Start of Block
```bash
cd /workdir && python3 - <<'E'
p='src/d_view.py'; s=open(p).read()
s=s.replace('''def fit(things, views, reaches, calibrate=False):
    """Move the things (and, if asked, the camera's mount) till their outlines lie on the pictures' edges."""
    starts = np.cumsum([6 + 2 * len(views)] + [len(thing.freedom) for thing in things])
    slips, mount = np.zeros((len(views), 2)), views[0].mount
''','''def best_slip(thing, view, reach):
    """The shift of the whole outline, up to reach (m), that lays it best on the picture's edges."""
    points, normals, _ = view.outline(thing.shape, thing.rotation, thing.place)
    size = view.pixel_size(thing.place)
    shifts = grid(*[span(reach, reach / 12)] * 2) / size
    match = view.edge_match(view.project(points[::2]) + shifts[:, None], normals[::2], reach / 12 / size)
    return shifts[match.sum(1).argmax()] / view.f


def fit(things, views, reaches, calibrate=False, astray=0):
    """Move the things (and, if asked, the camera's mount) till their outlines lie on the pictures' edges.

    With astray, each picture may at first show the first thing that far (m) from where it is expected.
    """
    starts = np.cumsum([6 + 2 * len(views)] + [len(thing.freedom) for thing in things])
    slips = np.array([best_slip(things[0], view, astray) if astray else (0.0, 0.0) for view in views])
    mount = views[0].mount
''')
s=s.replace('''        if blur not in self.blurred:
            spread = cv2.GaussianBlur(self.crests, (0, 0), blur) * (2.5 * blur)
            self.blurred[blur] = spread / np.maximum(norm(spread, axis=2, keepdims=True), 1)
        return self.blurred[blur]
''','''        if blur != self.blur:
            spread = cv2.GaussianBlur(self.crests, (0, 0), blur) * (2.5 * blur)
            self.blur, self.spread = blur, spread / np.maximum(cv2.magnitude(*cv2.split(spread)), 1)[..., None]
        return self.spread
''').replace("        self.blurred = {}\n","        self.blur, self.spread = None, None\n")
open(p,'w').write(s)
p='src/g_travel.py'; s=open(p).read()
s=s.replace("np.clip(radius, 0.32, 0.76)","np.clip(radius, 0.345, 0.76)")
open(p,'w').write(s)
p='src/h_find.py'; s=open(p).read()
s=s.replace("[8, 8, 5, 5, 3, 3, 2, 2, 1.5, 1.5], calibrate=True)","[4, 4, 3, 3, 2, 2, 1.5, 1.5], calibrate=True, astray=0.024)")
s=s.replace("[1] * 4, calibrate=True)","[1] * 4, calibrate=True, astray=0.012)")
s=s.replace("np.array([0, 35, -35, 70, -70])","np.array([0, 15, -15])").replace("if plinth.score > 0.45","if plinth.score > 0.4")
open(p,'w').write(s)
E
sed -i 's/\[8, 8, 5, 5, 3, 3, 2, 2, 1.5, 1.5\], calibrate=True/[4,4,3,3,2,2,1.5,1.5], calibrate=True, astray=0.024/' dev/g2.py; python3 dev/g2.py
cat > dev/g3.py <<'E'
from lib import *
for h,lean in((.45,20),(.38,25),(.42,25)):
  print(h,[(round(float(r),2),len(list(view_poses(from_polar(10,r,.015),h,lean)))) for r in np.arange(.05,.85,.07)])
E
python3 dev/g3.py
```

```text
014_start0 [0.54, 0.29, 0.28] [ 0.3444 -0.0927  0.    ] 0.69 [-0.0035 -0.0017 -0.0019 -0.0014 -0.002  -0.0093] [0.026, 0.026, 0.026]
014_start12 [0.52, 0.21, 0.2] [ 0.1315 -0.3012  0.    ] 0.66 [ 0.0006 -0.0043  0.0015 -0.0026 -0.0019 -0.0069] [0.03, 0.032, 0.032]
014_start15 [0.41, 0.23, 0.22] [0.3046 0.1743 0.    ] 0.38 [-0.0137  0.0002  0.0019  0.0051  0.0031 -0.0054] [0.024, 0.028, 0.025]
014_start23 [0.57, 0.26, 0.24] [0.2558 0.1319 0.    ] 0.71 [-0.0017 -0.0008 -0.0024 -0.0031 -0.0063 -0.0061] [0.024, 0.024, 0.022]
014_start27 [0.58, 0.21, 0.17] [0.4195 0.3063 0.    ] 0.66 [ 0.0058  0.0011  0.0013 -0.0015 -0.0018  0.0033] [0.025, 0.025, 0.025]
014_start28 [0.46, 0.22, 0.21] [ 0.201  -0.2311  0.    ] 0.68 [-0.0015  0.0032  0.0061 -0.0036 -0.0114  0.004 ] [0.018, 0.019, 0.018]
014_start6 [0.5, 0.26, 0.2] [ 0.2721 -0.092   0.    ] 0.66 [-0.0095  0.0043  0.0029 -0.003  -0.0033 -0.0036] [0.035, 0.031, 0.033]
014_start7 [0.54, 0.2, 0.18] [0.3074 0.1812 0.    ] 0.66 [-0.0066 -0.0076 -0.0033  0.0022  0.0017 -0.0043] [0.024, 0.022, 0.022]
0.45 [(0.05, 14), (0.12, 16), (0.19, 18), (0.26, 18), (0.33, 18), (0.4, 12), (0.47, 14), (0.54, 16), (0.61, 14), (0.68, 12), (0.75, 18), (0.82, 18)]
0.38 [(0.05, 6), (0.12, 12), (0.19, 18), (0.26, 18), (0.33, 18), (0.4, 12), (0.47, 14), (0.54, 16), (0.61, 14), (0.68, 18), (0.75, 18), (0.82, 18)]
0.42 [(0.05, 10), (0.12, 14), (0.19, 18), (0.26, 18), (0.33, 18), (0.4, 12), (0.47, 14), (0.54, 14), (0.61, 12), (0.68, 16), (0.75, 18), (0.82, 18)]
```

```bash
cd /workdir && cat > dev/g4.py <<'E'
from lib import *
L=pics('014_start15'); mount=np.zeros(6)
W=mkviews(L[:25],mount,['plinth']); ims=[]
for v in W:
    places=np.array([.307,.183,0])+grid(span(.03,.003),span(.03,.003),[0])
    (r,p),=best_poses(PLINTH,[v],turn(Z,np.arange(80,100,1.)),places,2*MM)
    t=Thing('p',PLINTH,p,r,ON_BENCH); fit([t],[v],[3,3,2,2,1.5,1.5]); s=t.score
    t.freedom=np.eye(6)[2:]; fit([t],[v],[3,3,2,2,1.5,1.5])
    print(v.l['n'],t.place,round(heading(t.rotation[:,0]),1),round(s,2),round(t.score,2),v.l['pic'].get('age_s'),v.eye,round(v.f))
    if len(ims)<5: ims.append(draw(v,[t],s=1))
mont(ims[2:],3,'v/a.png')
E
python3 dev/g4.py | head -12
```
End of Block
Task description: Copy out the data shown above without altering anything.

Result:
```bash
cd /workdir && python3 - <<'E'
p='src/d_view.py'; s=open(p).read()
s=s.replace('''def fit(things, views, reaches, calibrate=False):
    """Move the things (and, if asked, the camera's mount) till their outlines lie on the pictures' edges."""
    starts = np.cumsum([6 + 2 * len(views)] + [len(thing.freedom) for thing in things])
    slips, mount = np.zeros((len(views), 2)), views[0].mount
''','''def best_slip(thing, view, reach):
    """The shift of the whole outline, up to reach (m), that lays it best on the picture's edges."""
    points, normals, _ = view.outline(thing.shape, thing.rotation, thing.place)
    size = view.pixel_size(thing.place)
    shifts = grid(*[span(reach, reach / 12)] * 2) / size
    match = view.edge_match(view.project(points[::2]) + shifts[:, None], normals[::2], reach / 12 / size)
    return shifts[match.sum(1).argmax()] / view.f


def fit(things, views, reaches, calibrate=False, astray=0):
    """Move the things (and, if asked, the camera's mount) till their outlines lie on the pictures' edges.

    With astray, each picture may at first show the first thing that far (m) from where it is expected.
    """
    starts = np.cumsum([6 + 2 * len(views)] + [len(thing.freedom) for thing in things])
    slips = np.array([best_slip(things[0], view, astray) if astray else (0.0, 0.0) for view in views])
    mount = views[0].mount
''')
s=s.replace('''        if blur not in self.blurred:
            spread = cv2.GaussianBlur(self.crests, (0, 0), blur) * (2.5 * blur)
            self.blurred[blur] = spread / np.maximum(norm(spread, axis=2, keepdims=True), 1)
        return self.blurred[blur]
''','''        if blur != self.blur:
            spread = cv2.GaussianBlur(self.crests, (0, 0), blur) * (2.5 * blur)
            self.blur, self.spread = blur, spread / np.maximum(cv2.magnitude(*cv2.split(spread)), 1)[..., None]
        return self.spread
''').replace("        self.blurred = {}\n","        self.blur, self.spread = None, None\n")
open(p,'w').write(s)
p='src/g_travel.py'; s=open(p).read()
s=s.replace("np.clip(radius, 0.32, 0.76)","np.clip(radius, 0.345, 0.76)")
open(p,'w').write(s)
p='src/h_find.py'; s=open(p).read()
s=s.replace("[8, 8, 5, 5, 3, 3, 2, 2, 1.5, 1.5], calibrate=True)","[4, 4, 3, 3, 2, 2, 1.5, 1.5], calibrate=True, astray=0.024)")
s=s.replace("[1] * 4, calibrate=True)","[1] * 4, calibrate=True, astray=0.012)")
s=s.replace("np.array([0, 35, -35, 70, -70])","np.array([0, 15, -15])").replace("if plinth.score > 0.45","if plinth.score > 0.4")
open(p,'w').write(s)
E
sed -i 's/\[8, 8, 5, 5, 3, 3, 2, 2, 1.5, 1.5\], calibrate=True/[4,4,3,3,2,2,1.5,1.5], calibrate=True, astray=0.024/' dev/g2.py; python3 dev/g2.py
cat > dev/g3.py <<'E'
from lib import *
for h,lean in((.45,20),(.38,25),(.42,25)):
  print(h,[(round(float(r),2),len(list(view_poses(from_polar(10,r,.015),h,lean)))) for r in np.arange(.05,.85,.07)])
E
python3 dev/g3.py
```

```text
014_start0 [0.54, 0.29, 0.28] [ 0.3444 -0.0927  0.    ] 0.69 [-0.0035 -0.0017 -0.0019 -0.0014 -0.002  -0.0093] [0.026, 0.026, 0.026]
014_start12 [0.52, 0.21, 0.2] [ 0.1315 -0.3012  0.    ] 0.66 [ 0.0006 -0.0043  0.0015 -0.0026 -0.0019 -0.0069] [0.03, 0.032, 0.032]
014_start15 [0.41, 0.23, 0.22] [0.3046 0.1743 0.    ] 0.38 [-0.0137  0.0002  0.0019  0.0051  0.0031 -0.0054] [0.024, 0.028, 0.025]
014_start23 [0.57, 0.26, 0.24] [0.2558 0.1319 0.    ] 0.71 [-0.0017 -0.0008 -0.0024 -0.0031 -0.0063 -0.0061] [0.024, 0.024, 0.022]
014_start27 [0.58, 0.21, 0.17] [0.4195 0.3063 0.    ] 0.66 [ 0.0058  0.0011  0.0013 -0.0015 -0.0018  0.0033] [0.025, 0.025, 0.025]
014_start28 [0.46, 0.22, 0.21] [ 0.201  -0.2311  0.    ] 0.68 [-0.0015  0.0032  0.0061 -0.0036 -0.0114  0.004 ] [0.018, 0.019, 0.018]
014_start6 [0.5, 0.26, 0.2] [ 0.2721 -0.092   0.    ] 0.66 [-0.0095  0.0043  0.0029 -0.003  -0.0033 -0.0036] [0.035, 0.031, 0.033]
014_start7 [0.54, 0.2, 0.18] [0.3074 0.1812 0.    ] 0.66 [-0.0066 -0.0076 -0.0033  0.0022  0.0017 -0.0043] [0.024, 0.022, 0.022]
0.45 [(0.05, 14), (0.12, 16), (0.19, 18), (0.26, 18), (0.33, 18), (0.4, 12), (0.47, 14), (0.54, 16), (0.61, 14), (0.68, 12), (0.75, 18), (0.82, 18)]
0.38 [(0.05, 6), (0.12, 12), (0.19, 18), (0.26, 18), (0.33, 18), (0.4, 12), (0.47, 14), (0.54, 16), (0.61, 14), (0.68, 18), (0.75, 18), (0.82, 18)]
0.42 [(0.05, 10), (0.12, 14), (0.19, 18), (0.26, 18), (0.33, 18), (0.4, 12), (0.47, 14), (0.54, 14), (0.61, 12), (0.68, 16), (0.75, 18), (0.82, 18)]
```

```bash
cd /workdir && cat > dev/g4.py <<'E'
from lib import *
L=pics('014_start15'); mount=np.zeros(6)
W=mkviews(L[:25],mount,['plinth']); ims=[]
for v in W:
    places=np.array([.307,.183,0])+grid(span(.03,.003),span(.03,.003),[0])
    (r,p),=best_poses(PLINTH,[v],turn(Z,np.arange(80,100,1.)),places,2*MM)
    t=Thing('p',PLINTH,p,r,ON_BENCH); fit([t],[v],[3,3,2,2,1.5,1.5]); s=t.score
    t.freedom=np.eye(6)[2:]; fit([t],[v],[3,3,2,2,1.5,1.5])
    print(v.l['n'],t.place,round(heading(t.rotation[:,0]),1),round(s,2),round(t.score,2),v.l['pic'].get('age_s'),v.eye,round(v.f))
    if len(ims)<5: ims.append(draw(v,[t],s=1))
mont(ims[2:],3,'v/a.png')
E
python3 dev/g4.py | head -12
```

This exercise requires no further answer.